If growth increments in beaks are laid down daily as discussed above, our results are consistent with a lifespan for D. gigas of 8 months in Ecuador (Liu [unpubl. data]) and 1.5 years in Chile (Liu et al., 2013b) which is supported by statolith microstructure analysis. The somatic growth in mantle length of D. gigas showed significant linear relationship with age, and the growth rate in waters of Ecuador was higher than in waters off Chile (Fig. 8). The spatial difference in age and somatic growth could be due to a discrepancy in temperature or food availability and quality. Indeed, in warm waters, squid commonly have a shorter lifespan than the same species inhabiting temperate or cold waters (Arkhipkin, 2004) For example, S. oualaniensis living with D. gigas in tropical Ecuadorian waters have a lifespan of no more than 6 months and high growth rate in ML (Liu et al., 2016a in press), while those from the northwestern Indian Ocean have a lifespan of about 1 year and low growth rate in ML (Liu et al., 2009). As Chavez and Messié (2009) indicated, Ecuadorian waters have higher SST than Chilean waters. This might be the reason why the maximum determined age of D. gigas from Ecuadorian waters (240 days) was less than those from Chilean waters (432 days), on the contrary growth rate in ML was higher in Ecuadorian waters.

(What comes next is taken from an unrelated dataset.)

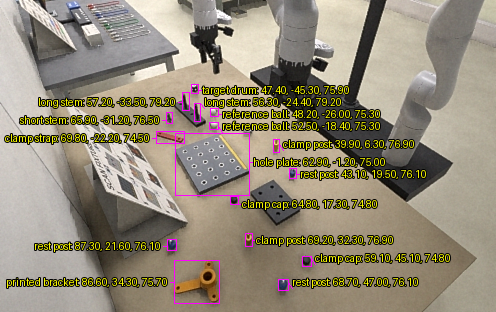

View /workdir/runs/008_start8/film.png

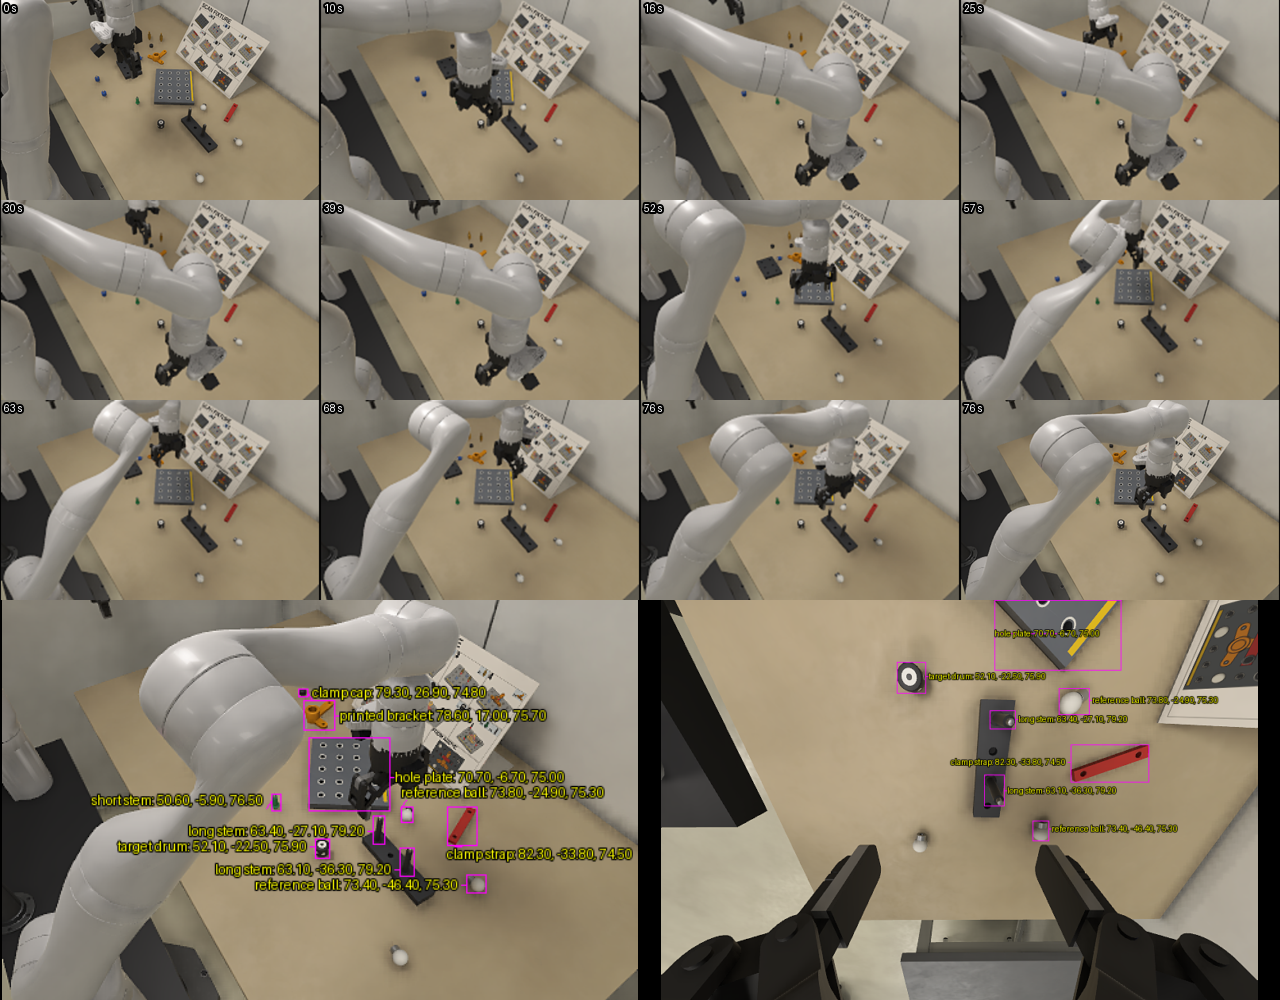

In summary, despite statolith having been systematically used to define squid age, growth increments in D. gigas RSS provide an alternative method of ageing that can be applied to assess regional differences in the growth pattern. Beaks were found to have advantages over statoliths during sampling, extracting, preserving and manipulating, and could provide additional data in those cases where a statolith was unavailable. However, bias in the determination of age due to the erosion of the rostrum tip caused by feeding cannot be ignored (Liu et al., 2015). In addition, beaks have another important advantage over statoliths in that the growth increments in the RSS in the marginal regions are always distinct, whereas this is often not the case in the corresponding area in statoliths. This distribution pattern of growth increments in the beak’s marginal regions can allow the matching of environmental factors (such as SST and chlorophyll a) at the stage of life just before capture much more accurately than when using statoliths. As a consequence, the use of such potentially accurate methods to analyse squid life history, especially when reconstructing migratory routes, have the potential to be more effective than methods which use statoliths (Liu et al., 2016b).